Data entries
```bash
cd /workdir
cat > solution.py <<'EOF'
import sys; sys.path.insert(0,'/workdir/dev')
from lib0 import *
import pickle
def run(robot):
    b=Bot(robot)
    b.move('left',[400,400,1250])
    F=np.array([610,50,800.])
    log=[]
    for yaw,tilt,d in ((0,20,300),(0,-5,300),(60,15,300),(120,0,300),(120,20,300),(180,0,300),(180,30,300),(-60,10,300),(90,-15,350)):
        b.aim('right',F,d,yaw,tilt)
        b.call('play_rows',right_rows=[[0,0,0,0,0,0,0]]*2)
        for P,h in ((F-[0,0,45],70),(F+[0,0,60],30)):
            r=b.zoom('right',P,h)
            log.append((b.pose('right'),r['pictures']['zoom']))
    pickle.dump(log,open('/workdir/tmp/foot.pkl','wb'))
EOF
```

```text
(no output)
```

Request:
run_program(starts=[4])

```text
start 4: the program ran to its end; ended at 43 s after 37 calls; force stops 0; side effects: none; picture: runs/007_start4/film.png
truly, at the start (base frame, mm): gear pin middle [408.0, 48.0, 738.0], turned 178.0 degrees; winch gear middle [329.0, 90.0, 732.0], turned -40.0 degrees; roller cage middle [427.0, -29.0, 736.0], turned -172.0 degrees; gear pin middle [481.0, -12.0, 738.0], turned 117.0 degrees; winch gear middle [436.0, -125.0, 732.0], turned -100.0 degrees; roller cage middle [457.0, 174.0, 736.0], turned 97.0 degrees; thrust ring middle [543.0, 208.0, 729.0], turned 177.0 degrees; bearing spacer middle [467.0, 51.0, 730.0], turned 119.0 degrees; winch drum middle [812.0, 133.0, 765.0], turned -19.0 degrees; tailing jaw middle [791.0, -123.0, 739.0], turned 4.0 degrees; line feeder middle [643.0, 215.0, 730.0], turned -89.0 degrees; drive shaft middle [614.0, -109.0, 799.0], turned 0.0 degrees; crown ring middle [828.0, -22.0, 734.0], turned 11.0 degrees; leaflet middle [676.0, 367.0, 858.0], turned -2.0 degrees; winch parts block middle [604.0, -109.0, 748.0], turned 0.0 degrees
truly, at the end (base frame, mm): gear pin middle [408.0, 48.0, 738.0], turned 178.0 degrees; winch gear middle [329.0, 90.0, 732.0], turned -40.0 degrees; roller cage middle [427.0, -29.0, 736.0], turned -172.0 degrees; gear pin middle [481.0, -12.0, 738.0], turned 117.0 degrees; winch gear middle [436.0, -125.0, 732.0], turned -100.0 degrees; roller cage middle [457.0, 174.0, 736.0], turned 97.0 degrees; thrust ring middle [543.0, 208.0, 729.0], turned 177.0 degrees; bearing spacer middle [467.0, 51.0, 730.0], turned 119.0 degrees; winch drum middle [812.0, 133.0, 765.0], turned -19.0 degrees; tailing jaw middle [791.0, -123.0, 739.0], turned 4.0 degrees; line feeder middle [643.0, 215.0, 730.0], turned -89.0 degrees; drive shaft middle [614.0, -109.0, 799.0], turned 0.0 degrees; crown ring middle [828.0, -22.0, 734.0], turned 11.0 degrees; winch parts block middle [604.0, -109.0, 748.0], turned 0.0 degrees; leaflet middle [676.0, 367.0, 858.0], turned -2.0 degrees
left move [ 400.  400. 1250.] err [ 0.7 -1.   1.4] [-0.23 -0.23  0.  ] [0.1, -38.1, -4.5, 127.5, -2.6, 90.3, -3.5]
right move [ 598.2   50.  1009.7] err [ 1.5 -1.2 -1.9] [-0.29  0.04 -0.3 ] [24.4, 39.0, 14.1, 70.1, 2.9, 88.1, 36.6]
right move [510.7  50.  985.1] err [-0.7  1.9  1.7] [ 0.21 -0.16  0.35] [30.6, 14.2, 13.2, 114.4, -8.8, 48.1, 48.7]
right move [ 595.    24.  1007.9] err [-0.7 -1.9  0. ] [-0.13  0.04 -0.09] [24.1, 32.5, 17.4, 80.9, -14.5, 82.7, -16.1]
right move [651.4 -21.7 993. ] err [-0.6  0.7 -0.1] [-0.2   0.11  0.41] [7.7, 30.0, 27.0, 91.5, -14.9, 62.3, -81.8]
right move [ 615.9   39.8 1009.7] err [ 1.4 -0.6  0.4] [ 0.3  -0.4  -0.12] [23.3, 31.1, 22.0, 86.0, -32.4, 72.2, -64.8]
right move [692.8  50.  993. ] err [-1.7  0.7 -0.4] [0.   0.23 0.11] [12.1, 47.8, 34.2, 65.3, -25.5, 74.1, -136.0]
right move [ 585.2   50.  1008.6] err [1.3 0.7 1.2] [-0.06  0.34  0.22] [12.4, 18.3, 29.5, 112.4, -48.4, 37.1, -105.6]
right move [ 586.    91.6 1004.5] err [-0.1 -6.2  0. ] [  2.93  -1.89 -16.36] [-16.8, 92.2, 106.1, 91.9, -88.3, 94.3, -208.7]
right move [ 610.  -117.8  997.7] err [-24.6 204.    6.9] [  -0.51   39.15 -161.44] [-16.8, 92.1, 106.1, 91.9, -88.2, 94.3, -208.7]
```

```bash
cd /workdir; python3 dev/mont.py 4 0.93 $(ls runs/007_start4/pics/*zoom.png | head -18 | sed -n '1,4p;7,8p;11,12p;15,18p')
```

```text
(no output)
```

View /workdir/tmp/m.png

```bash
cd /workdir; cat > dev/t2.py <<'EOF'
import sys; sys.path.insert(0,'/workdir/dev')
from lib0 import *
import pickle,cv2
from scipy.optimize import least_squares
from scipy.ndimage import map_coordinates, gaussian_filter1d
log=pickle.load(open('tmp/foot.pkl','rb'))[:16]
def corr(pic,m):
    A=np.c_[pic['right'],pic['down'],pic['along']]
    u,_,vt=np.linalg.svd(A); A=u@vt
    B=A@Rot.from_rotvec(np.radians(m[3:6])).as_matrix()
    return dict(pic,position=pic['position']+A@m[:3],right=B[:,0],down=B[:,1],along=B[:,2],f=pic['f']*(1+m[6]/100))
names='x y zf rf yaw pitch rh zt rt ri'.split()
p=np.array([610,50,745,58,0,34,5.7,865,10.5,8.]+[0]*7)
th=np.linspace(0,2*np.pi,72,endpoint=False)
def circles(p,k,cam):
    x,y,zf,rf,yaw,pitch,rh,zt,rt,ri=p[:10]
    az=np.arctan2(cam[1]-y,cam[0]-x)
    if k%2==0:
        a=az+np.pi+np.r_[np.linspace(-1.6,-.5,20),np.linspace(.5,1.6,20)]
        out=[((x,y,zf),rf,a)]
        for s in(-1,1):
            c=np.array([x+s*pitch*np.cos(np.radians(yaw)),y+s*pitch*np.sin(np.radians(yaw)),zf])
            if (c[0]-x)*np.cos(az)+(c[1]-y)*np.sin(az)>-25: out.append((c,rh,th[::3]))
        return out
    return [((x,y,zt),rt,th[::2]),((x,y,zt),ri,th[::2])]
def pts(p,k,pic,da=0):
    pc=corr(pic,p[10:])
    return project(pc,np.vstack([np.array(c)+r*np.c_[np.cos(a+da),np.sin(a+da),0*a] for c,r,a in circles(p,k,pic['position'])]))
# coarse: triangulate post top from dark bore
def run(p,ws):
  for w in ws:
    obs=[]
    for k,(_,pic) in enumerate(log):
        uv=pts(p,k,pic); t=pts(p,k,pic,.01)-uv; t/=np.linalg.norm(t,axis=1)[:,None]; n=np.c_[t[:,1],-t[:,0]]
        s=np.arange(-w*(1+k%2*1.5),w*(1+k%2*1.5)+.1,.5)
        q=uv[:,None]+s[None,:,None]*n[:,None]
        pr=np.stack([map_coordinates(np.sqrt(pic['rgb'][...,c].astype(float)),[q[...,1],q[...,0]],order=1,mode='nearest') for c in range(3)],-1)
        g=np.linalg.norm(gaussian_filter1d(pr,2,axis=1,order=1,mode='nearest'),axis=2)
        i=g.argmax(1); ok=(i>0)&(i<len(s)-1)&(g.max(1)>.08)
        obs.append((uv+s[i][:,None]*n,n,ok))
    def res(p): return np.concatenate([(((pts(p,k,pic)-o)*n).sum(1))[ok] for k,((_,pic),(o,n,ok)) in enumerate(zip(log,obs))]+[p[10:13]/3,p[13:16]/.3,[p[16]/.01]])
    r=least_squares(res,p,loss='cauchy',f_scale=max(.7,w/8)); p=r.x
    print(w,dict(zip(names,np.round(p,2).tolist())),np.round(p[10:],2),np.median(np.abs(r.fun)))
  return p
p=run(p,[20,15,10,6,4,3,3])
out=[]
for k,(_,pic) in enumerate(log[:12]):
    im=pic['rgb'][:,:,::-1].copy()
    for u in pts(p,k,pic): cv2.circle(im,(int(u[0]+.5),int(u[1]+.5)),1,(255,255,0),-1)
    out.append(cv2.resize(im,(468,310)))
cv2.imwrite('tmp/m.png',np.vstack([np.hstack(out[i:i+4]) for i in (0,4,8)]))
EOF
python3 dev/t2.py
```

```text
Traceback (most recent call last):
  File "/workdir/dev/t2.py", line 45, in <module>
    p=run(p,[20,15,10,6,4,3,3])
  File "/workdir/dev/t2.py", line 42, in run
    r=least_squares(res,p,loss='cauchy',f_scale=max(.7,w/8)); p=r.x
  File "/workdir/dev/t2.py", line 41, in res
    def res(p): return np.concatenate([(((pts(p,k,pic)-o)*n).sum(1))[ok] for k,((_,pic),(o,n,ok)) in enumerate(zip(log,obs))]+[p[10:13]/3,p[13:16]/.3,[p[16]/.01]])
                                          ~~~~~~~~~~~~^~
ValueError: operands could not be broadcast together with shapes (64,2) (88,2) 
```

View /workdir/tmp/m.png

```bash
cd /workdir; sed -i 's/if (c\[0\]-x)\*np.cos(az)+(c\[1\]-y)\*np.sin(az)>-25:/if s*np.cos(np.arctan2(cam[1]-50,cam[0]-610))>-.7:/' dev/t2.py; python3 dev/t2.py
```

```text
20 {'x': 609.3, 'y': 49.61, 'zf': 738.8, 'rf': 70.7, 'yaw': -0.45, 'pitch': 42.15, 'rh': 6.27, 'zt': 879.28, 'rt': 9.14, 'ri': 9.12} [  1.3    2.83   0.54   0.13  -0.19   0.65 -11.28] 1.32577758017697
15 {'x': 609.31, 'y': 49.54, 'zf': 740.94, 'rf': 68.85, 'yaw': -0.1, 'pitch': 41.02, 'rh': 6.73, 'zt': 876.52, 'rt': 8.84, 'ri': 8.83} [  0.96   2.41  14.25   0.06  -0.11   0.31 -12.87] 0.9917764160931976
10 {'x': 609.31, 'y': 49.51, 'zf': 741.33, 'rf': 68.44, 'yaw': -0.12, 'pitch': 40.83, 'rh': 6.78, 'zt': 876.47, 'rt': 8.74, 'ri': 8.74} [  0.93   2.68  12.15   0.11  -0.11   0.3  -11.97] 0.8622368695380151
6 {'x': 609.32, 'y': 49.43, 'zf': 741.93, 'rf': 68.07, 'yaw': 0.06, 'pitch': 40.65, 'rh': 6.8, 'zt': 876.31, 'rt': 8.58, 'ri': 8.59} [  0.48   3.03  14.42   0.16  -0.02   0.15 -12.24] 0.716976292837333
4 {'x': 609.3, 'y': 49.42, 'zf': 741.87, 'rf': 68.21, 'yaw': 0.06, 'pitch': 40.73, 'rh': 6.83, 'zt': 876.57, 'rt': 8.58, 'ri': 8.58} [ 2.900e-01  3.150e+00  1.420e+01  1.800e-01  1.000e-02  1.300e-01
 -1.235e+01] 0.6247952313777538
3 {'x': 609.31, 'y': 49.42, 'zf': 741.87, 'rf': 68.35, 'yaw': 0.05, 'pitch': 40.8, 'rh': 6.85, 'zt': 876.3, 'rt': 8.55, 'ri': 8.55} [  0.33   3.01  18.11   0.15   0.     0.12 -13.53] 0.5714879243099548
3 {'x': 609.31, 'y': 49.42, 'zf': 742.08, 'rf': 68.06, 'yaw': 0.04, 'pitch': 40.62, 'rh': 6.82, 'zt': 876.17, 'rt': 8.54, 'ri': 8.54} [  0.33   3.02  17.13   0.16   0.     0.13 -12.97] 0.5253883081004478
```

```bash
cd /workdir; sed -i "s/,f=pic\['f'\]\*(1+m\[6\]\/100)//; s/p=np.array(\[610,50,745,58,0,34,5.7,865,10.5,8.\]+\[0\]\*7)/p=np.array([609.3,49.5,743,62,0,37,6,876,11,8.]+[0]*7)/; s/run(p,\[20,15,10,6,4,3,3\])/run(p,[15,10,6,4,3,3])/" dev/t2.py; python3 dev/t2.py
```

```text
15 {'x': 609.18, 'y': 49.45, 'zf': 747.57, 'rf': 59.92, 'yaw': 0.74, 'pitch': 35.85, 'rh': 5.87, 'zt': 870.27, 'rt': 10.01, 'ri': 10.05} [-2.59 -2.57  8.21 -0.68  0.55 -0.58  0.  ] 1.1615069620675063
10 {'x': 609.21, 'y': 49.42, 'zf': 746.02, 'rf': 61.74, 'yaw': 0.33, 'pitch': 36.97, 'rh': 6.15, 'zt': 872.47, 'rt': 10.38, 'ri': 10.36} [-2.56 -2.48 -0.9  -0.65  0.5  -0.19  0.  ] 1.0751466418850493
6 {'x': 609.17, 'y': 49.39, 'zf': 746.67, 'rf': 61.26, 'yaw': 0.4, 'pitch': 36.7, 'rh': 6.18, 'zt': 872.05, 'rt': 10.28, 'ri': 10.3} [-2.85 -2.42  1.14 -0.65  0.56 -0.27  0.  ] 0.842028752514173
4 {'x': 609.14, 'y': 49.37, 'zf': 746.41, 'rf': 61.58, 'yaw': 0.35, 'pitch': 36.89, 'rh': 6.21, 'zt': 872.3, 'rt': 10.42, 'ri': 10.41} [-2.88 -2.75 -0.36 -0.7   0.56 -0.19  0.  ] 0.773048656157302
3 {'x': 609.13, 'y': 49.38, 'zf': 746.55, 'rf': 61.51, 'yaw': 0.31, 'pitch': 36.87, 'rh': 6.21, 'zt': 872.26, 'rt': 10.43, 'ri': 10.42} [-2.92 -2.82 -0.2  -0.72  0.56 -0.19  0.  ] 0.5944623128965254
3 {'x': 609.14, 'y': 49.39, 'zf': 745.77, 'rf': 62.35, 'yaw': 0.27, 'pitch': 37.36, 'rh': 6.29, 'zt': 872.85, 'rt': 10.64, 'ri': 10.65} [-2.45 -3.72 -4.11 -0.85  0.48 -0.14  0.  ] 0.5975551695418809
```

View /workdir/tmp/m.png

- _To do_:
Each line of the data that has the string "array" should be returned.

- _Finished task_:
    F=np.array([610,50,800.])
p=np.array([610,50,745,58,0,34,5.7,865,10.5,8.]+[0]*7)
            c=np.array([x+s*pitch*np.cos(np.radians(yaw)),y+s*pitch*np.sin(np.radians(yaw)),zf])
    return project(pc,np.vstack([np.array(c)+r*np.c_[np.cos(a+da),np.sin(a+da),0*a] for c,r,a in circles(p,k,pic['position'])]))
cd /workdir; sed -i "s/,f=pic\['f'\]\*(1+m\[6\]\/100)//; s/p=np.array(\[610,50,745,58,0,34,5.7,865,10.5,8.\]+\[0\]\*7)/p=np.array([609.3,49.5,743,62,0,37,6,876,11,8.]+[0]*7)/; s/run(p,\[20,15,10,6,4,3,3\])/run(p,[15,10,6,4,3,3])/" dev/t2.py; python3 dev/t2.py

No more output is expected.